Жека говорила тихо по своему мобильному. «Надо же, – подумала Нина. – И здесь тоже, оказывается, есть какой-то Марк. Я его вчера не видела. Кто он такой? Марк – имя редкое. Марк, Марек…» Как это и бывает, чужое, случайно подслушанное имя вызвало образ. Образ – воспоминания, сожаление об упущенных возможностях, горечь. «Ну, мало ли что было, – думала Нина, разрисовывая цветными фломастерами на листе домик с трубой. – Ну, встретились пару раз, нет больше, но все равно… Разговаривали, гуляли. Так инфантильно теперь даже школьники себя не ведут. А мне уже двадцать восемь. А он меня старше. Ну, было и было. И прошло. Ведь он же мне больше не звонил. А я… ну, хорошо, я ему позвоню прямо сейчас, отсюда и что скажу? Я, Марек, пока не могу с тобой встретиться, потому что живу в чужом доме за городом и шпионю… Смерть шпионам – кто это у нас говорил?»
Она вспомнила, кто это говорил. Тот портрет на стене в парадном сталинском мундире. Она слушала по телевизору какую-то передачу, и там говорили про Ираклия Абаканова и про СМЕРШ – лютую смерть шпионам. Она собрала законченные рисунки и протянула их Леве, сидящему на постели:
– Вот, взгляни, как получилось.
Он рисунков не взял. И она положила их рядом с ним. Внизу, в холле, в гостиной слышались громкие голоса. Сегодня дом был полон. Здесь, как успела заметить Нина, жизнь чередовала отливы и приливы активности. Сегодня был как раз прилив.

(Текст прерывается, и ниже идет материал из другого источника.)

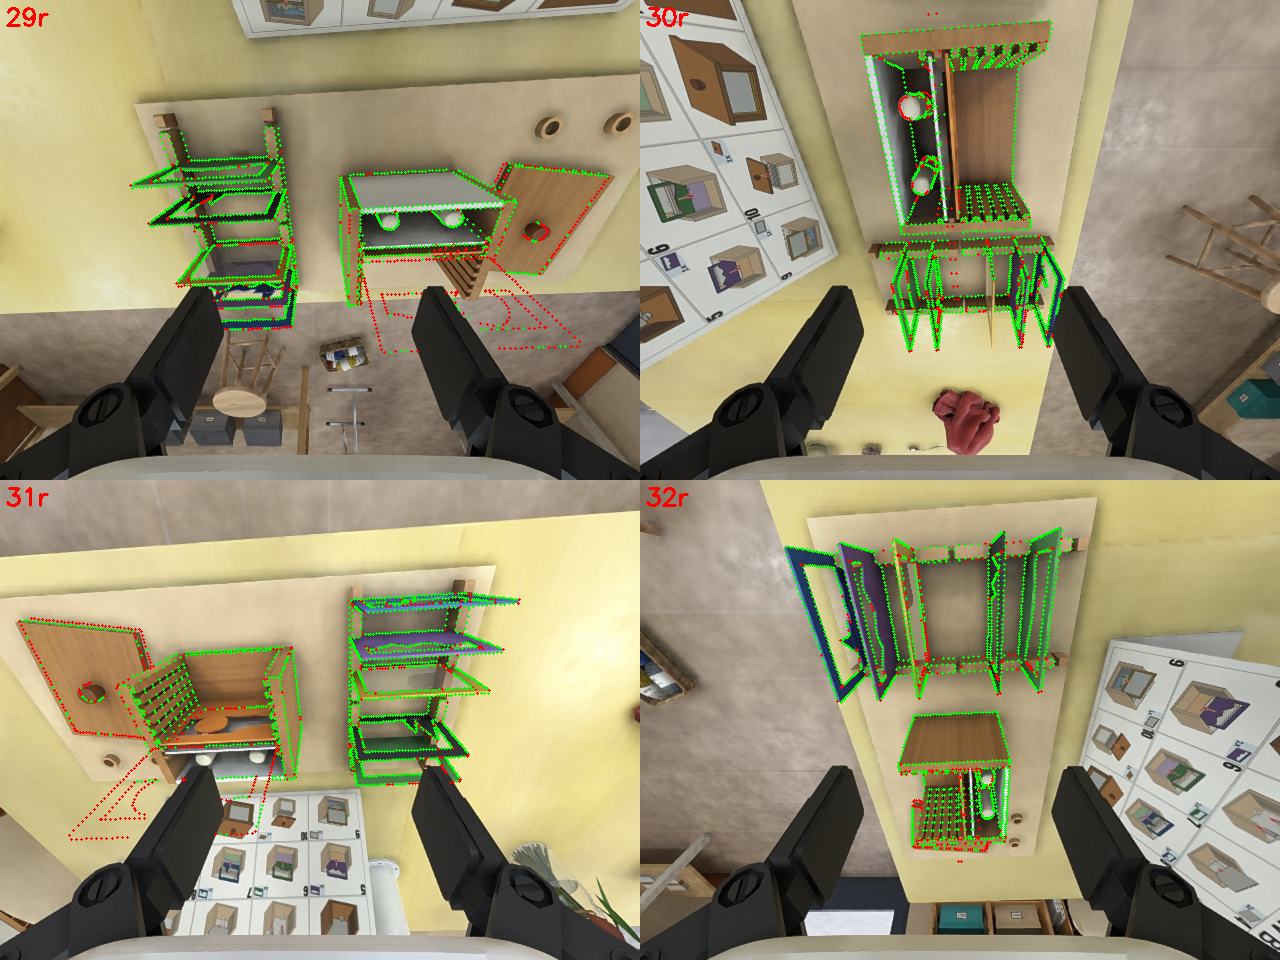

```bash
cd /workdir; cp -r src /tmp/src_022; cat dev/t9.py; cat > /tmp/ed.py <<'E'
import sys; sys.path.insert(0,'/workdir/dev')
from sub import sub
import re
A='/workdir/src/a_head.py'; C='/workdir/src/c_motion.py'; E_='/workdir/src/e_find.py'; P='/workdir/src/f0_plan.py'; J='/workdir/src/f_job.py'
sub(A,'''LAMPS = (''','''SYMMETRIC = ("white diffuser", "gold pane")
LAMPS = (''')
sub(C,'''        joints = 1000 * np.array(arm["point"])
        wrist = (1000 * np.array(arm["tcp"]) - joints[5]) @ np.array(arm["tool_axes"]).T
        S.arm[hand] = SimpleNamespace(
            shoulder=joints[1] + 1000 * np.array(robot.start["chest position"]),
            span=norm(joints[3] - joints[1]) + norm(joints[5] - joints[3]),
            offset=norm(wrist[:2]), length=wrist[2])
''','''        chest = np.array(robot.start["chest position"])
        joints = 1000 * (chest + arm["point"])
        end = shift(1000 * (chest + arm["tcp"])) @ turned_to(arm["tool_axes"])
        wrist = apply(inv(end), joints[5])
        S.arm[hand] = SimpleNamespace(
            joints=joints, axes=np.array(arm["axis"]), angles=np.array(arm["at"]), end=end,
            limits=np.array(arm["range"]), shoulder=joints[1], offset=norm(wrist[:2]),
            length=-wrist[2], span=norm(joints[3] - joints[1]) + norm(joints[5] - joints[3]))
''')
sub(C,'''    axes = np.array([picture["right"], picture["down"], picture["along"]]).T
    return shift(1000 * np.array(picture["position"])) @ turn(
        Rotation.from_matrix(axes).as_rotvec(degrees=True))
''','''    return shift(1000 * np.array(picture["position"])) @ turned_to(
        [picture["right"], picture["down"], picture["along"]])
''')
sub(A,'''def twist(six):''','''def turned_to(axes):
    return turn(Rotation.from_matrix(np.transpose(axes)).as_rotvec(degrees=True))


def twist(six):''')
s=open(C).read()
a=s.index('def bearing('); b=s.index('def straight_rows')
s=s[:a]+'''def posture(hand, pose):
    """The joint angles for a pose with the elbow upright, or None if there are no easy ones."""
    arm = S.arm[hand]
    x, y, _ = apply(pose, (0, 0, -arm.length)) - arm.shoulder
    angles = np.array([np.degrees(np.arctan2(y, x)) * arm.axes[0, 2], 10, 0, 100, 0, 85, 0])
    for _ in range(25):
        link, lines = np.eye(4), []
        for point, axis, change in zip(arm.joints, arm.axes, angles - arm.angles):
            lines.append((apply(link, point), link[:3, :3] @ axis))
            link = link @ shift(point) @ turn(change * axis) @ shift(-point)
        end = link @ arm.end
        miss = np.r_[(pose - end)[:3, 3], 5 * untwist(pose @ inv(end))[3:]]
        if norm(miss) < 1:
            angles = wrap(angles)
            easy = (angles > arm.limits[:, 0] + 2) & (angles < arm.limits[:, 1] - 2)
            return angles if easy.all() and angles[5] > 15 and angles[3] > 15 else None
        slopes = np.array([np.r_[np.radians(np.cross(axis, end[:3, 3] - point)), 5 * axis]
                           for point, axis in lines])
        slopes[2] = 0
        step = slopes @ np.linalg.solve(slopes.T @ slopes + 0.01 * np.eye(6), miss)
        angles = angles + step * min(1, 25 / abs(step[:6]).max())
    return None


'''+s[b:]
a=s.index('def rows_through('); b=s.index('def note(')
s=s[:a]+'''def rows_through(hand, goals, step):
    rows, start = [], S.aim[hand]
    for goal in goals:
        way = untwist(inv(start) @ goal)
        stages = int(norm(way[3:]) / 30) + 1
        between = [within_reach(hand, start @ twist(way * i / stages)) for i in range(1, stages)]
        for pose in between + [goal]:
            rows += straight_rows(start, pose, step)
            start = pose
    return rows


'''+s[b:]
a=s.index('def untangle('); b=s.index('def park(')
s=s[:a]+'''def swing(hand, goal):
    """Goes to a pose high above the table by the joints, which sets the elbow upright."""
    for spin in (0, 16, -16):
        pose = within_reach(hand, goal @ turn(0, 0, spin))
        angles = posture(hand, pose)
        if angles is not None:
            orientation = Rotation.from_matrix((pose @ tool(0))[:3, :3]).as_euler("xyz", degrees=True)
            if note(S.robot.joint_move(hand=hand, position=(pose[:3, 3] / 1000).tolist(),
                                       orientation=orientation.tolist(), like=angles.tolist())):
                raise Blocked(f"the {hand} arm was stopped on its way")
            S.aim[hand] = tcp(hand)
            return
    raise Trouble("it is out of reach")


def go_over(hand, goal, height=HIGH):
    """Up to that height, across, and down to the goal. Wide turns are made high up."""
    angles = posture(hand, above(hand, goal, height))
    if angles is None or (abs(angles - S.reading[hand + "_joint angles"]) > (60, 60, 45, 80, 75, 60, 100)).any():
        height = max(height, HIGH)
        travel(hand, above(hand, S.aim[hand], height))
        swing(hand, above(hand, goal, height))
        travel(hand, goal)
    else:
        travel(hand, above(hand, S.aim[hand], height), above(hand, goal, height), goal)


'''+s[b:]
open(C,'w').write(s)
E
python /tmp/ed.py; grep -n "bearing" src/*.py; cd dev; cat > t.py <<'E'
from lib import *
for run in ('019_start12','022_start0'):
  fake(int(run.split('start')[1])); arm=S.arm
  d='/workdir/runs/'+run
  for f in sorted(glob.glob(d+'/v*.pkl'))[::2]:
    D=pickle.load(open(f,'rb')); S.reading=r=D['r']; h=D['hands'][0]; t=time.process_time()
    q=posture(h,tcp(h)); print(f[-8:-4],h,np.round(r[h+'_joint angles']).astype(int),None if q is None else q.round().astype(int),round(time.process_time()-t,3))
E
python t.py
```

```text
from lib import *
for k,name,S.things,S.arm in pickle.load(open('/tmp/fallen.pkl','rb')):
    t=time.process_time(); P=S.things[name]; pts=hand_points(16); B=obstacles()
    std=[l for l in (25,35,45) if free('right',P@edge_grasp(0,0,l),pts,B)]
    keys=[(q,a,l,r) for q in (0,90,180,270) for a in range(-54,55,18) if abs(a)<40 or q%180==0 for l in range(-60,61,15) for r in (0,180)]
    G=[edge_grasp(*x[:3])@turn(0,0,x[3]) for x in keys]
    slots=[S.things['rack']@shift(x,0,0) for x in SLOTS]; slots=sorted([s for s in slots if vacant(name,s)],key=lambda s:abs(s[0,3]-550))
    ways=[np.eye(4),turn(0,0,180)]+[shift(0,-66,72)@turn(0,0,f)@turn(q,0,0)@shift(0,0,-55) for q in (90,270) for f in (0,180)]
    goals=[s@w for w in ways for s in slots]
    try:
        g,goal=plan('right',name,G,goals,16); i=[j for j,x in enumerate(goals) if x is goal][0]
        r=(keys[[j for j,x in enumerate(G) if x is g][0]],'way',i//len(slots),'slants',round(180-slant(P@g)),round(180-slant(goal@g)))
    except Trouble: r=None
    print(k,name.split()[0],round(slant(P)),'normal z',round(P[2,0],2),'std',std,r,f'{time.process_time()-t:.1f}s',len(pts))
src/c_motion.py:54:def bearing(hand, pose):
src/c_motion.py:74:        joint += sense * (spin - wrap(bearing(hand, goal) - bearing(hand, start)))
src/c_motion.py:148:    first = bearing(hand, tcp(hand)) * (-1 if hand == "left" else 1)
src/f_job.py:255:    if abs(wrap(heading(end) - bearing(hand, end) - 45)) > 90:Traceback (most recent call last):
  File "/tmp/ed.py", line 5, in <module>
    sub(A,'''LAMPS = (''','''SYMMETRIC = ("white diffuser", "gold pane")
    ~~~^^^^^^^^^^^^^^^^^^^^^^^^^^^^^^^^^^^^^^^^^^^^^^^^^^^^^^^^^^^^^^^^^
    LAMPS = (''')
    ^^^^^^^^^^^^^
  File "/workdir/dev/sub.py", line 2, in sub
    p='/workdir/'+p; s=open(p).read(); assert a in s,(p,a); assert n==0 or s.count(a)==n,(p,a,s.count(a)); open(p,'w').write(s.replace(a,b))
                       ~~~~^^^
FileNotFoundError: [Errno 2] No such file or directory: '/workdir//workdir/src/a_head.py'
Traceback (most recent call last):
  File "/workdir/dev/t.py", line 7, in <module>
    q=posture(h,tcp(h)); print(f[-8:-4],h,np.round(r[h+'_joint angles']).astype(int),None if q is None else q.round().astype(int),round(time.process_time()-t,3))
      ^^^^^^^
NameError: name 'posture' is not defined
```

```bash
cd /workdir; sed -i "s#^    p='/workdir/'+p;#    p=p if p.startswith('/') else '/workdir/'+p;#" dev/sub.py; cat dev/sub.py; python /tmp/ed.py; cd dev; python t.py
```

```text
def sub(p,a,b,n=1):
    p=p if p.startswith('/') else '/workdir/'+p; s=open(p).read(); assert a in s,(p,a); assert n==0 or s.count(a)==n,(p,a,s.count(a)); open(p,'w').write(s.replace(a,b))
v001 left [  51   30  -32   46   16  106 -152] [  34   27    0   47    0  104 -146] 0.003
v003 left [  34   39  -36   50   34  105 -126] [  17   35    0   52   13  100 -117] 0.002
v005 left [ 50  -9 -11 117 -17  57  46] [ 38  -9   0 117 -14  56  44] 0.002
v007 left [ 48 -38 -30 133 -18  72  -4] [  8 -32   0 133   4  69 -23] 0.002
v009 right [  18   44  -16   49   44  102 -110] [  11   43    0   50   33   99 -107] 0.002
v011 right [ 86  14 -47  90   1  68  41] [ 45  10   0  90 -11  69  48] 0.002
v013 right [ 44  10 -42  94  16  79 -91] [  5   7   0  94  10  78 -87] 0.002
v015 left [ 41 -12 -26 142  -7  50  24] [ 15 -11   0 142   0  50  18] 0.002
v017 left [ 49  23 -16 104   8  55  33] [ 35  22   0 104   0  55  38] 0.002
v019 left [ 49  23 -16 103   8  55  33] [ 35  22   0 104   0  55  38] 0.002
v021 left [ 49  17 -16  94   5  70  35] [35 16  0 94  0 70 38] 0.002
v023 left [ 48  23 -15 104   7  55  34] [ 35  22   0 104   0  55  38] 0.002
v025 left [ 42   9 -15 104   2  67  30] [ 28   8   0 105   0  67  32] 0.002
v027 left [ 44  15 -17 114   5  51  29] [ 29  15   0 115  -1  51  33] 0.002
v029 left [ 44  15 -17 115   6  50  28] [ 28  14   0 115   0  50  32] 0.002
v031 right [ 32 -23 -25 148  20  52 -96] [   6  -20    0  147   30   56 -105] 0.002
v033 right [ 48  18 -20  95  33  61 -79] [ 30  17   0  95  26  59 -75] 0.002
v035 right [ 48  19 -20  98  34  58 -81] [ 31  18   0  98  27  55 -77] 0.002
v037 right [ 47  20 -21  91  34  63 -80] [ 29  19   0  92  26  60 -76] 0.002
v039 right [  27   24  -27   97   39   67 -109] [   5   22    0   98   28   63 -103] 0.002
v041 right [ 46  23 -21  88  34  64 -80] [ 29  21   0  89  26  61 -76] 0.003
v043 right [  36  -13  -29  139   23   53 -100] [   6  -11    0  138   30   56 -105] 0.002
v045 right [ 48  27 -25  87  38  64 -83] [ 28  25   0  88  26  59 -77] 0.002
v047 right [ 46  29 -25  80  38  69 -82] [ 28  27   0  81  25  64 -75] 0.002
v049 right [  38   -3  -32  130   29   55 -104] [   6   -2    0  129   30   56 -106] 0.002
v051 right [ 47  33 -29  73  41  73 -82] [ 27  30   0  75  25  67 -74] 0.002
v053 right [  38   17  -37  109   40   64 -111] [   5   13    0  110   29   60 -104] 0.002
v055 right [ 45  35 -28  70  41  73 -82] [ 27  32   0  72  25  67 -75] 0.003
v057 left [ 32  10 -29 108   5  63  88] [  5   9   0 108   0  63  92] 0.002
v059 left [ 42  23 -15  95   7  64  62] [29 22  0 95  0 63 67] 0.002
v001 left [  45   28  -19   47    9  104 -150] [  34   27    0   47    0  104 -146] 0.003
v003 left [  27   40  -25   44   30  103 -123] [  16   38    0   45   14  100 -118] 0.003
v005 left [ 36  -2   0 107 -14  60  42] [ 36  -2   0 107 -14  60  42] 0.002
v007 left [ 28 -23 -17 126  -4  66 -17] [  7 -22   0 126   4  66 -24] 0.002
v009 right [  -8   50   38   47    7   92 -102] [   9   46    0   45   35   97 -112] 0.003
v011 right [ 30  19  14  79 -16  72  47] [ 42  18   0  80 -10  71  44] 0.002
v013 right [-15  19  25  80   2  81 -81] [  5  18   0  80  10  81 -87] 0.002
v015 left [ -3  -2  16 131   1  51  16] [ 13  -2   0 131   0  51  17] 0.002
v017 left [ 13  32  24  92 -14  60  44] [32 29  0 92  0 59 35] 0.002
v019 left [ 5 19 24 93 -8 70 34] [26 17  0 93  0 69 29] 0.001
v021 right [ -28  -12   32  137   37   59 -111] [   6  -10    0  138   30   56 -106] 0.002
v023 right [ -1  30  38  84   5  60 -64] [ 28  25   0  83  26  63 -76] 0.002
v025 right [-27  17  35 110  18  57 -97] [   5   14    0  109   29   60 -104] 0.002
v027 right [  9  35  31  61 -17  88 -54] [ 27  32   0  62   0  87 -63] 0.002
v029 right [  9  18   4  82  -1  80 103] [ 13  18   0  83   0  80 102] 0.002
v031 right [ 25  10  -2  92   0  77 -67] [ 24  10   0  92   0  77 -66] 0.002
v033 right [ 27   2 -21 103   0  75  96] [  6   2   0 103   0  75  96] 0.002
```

В коротенькие SMS Кате нельзя было вложить то странное ощущение, которое испытала она вчера, в Елоховском соборе, видя всех их вместе. «Какие же они разные. Какие же они молодые, – думала она, глядя на Абакановых-Судаковых. – Если не считать этой Варвары Петровны и двоюродного брата Павла, да и он тоже еще довольно молод. И до чего же этот ихний Ираклий похож на того…»
«Этот Ираклий» ночевал в Калмыкове. После службы в соборе он сразу куда-то укатил на своей «Мазде», но к вечеру приехал на дачу. Нина столкнулась с ним в гостиной. И здесь под портретом «того Ираклия» он, оглядев ее с ног до головы, спросил:
– Ты кто вообще такая есть, кнопка?
– Меня зовут Нина Георгиевна, я врач, приглашена наблюдать вашего племянника.
– Врач? Ну, прости… те, Нина Георгиевна, ошибся. – Ираклий отвесил ей шутовской поклон, дохнув коньяком. – А я подумал, Федя наш, царевна-несмеяна, наконец-то подружку себе завел. Если честно, не тянешь… Не тянете вы на врача совсем. Молодая.